When the 11th Hour Theatre Company premieres the goth-tinged “Lizzie” on Jan. 16 at Neighborhood House in Old City, the rocked-out musical comes with a boatload of history, both real and imagined. Long before Charlie Manson’s dark angels and famed murderesses like Florida highway killer Aileen Wuornos, there was Lizzie Borden (1860-1927), the Fall River, Massachusetts, woman who won notoriety and infamy for being tried and acquitted for the 1892 ax murders of her father and stepmother. Not only did the (assumed) lady killer get her own rope-skipping nursery rhyme that was made popular after the trial (“Lizzie Borden took an ax and gave her mother 40 whacks. When she saw what she had done, she gave her father 41.”), she eventually became the subject of two famous television movies: “The Legend of Lizzie Borden,” a 1975 ABC network film with Elizabeth Montgomery, the comic star of the legendarily campy “Bewitched” and 2014’s Lifetime Network “Lizzie Borden Took an Ax” with Christina Ricci in the title role. “We watched that Elizabeth Montgomery movie as research and found it fascinating,” says Alex Keiper, the dynamic local stage actress and vocalist who has the title role in “Lizzie.” The musical stage play touched by all manner of cabaret, folk and goth rock was co-written by one time local musician Alan Stevens Hewitt (The Low Road) along with fellow composers/lyricists Steven Cheslik-Demeyer and Tim Maner. “The overall Montgomery movie wasn’t great, in my opinion, but the Lizzie experts we spoke to from Fall River said that it’s the only movie about her and the subsequent trial that has real merit.” Keiper also says that those same Lizzie-ologists were thrilled about the 11th Hour musical, because many of the lyrics and dialogue were taken directly from the original court testimony of 1893, making the play spot-on in terms of accuracy. So where does Lizzie Borden fit in to her resume?
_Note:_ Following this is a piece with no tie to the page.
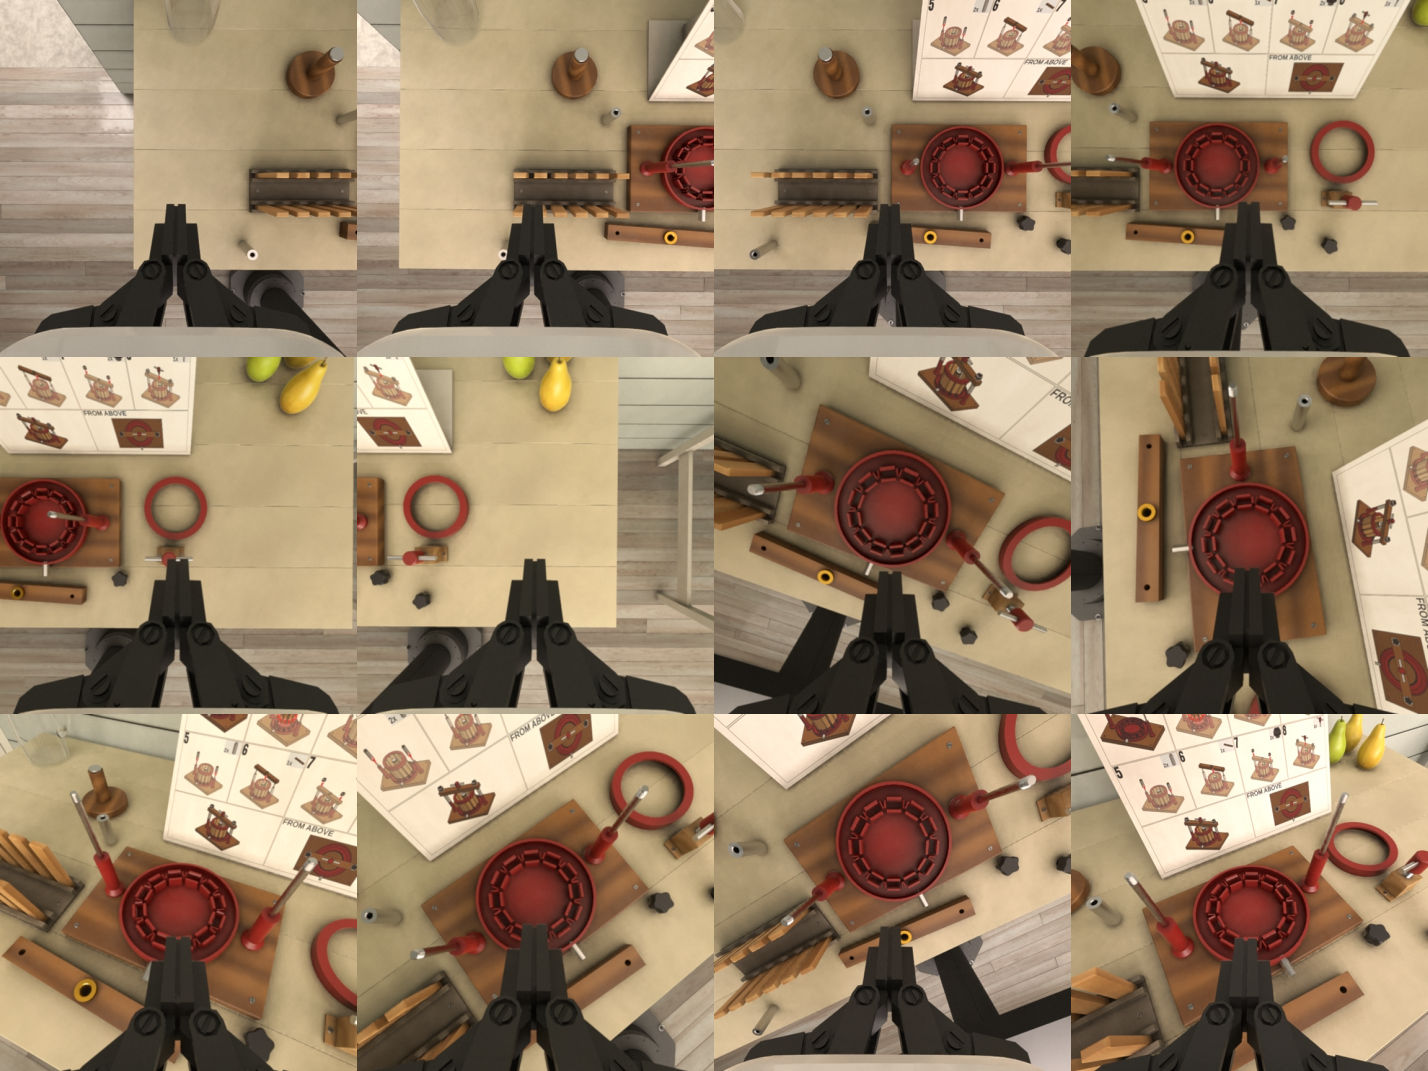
“Well, Lizzie lives in a more extreme world than all of them,” says Keiper comparing her ax-wielding, heavy metal riffing title character to a history of roles that includes parts in 11th Hour’s whack musical “Field Hockey Hot.” “The rest of the characters that I have done are contemporary and have the benefits that women in today’s society have: the right to speak their mind, own property, make decisions for themselves, etc. … Lizzie doesn’t have any of those rights. I don’t want to give too much away, but the journey we go on with Lizzie, leading up to the murders of her father and stepmother, may have audiences sympathizing with her in a way that they would not expect. In our play, she and her sister have been abused by the father in many ways for most of their life, so for me, her stakes are just higher.” The only thing higher than the stakes in this “Lizzie” is the body count.
The 11th Hour Theatre Company’s “Lizzie” opens on Monday, Jan. 16, at Christ Church Neighborhood House, 20 N. American St.